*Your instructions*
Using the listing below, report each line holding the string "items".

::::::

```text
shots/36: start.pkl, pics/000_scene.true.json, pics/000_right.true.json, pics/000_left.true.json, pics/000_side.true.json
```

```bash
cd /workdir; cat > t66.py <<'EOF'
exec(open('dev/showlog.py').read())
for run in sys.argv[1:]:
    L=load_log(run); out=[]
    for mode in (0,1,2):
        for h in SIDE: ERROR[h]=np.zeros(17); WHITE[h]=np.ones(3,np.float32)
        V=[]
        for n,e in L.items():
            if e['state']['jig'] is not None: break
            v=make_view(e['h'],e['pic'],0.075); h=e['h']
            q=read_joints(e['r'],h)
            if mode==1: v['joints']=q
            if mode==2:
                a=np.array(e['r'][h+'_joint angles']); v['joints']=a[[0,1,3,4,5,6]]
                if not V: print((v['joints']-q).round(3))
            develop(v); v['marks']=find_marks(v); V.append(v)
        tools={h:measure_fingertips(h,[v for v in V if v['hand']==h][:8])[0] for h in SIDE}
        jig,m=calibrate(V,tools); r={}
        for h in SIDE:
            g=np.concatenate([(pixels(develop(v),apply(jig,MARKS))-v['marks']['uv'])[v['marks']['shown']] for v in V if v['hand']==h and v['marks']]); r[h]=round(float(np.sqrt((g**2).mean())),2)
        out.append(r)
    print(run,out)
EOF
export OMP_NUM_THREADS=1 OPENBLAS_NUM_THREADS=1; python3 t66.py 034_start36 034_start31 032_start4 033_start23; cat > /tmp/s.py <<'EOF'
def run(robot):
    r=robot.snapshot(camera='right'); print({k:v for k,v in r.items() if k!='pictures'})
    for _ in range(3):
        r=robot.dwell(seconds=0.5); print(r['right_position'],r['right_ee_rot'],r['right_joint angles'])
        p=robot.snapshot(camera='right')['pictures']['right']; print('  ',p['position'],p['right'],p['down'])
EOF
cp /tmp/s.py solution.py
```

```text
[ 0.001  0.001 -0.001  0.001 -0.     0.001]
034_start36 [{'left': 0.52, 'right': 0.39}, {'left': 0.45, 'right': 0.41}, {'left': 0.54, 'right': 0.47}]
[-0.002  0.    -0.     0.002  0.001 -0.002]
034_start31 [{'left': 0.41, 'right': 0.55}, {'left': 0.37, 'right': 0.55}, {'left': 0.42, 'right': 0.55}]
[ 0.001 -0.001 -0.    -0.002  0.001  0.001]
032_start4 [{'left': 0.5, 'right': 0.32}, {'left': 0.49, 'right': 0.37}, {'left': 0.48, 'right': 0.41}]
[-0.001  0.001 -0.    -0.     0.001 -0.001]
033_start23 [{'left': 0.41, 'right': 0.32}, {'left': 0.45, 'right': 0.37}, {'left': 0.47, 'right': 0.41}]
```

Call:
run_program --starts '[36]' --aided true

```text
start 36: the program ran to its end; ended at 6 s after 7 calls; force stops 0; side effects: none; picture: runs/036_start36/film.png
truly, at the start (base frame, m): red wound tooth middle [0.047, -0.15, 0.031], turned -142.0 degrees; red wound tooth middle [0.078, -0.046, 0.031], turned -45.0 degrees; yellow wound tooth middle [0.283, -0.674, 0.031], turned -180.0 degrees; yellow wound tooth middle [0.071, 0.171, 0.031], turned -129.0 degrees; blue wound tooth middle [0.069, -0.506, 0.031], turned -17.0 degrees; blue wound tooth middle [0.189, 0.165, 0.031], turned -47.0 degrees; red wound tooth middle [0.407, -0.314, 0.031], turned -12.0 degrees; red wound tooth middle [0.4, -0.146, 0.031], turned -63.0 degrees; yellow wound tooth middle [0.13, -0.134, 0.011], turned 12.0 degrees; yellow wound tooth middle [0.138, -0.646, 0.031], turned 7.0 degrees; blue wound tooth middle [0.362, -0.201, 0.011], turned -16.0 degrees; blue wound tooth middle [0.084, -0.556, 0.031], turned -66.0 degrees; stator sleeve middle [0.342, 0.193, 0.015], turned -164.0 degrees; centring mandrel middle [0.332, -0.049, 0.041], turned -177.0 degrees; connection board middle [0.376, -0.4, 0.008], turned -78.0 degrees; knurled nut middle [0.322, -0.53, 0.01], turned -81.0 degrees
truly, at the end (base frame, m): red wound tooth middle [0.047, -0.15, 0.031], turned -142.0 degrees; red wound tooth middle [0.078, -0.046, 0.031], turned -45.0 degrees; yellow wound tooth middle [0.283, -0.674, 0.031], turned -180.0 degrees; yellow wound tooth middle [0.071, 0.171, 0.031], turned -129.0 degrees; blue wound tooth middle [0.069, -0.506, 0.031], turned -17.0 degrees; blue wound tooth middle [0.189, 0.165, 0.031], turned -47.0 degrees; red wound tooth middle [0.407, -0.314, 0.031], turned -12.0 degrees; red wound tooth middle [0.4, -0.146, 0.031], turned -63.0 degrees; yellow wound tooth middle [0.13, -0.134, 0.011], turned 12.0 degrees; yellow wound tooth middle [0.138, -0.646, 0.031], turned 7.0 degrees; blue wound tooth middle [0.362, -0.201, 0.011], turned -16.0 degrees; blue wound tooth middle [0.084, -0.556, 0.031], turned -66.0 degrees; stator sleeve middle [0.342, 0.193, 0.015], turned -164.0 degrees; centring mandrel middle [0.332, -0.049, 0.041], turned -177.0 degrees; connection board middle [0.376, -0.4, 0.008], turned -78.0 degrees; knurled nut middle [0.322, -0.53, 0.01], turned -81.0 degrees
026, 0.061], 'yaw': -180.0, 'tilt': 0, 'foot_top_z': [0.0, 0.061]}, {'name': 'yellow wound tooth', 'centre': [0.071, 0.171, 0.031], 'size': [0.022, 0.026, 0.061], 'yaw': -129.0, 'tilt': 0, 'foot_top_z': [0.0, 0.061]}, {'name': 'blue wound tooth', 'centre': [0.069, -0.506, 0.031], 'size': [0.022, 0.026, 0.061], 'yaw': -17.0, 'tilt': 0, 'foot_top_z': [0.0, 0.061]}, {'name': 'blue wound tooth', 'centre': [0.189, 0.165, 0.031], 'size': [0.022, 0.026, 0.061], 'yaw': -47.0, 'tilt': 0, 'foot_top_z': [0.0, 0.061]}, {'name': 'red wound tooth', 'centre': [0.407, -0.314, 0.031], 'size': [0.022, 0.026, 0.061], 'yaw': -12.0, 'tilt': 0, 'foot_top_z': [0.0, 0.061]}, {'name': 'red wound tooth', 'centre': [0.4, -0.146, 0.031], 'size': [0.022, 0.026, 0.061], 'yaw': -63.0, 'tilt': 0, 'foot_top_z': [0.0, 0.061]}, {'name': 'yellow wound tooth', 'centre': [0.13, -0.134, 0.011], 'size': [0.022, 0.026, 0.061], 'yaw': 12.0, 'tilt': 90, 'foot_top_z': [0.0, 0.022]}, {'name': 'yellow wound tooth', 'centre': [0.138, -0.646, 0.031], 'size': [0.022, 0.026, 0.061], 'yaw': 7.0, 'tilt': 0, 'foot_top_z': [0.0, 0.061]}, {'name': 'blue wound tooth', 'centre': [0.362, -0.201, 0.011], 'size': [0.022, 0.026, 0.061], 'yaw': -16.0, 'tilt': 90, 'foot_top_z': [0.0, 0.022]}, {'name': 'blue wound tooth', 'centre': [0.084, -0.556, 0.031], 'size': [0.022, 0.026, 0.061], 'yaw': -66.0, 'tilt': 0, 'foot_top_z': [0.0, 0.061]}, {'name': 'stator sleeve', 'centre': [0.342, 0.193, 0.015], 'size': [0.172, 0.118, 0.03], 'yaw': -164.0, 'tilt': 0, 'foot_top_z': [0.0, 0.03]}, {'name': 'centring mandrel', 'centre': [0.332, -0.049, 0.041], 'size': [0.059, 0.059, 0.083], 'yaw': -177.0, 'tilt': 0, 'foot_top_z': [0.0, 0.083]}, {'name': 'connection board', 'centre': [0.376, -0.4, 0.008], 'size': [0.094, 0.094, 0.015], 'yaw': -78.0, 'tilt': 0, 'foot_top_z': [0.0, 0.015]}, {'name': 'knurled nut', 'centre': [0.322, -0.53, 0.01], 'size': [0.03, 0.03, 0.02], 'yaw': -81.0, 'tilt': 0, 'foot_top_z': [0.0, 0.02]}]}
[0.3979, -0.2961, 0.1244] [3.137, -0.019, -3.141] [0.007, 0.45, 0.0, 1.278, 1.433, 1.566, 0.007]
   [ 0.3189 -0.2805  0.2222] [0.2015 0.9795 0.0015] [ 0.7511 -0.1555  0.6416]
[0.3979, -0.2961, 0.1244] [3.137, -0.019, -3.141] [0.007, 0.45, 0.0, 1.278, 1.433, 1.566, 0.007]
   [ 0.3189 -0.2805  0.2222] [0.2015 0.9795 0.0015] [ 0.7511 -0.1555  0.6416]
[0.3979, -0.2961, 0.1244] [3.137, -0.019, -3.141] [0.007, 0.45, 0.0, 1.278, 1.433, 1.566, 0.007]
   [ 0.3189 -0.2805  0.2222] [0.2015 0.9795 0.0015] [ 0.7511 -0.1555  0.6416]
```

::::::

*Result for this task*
        for n,e in L.items():
    r=robot.snapshot(camera='right'); print({k:v for k,v in r.items() if k!='pictures'})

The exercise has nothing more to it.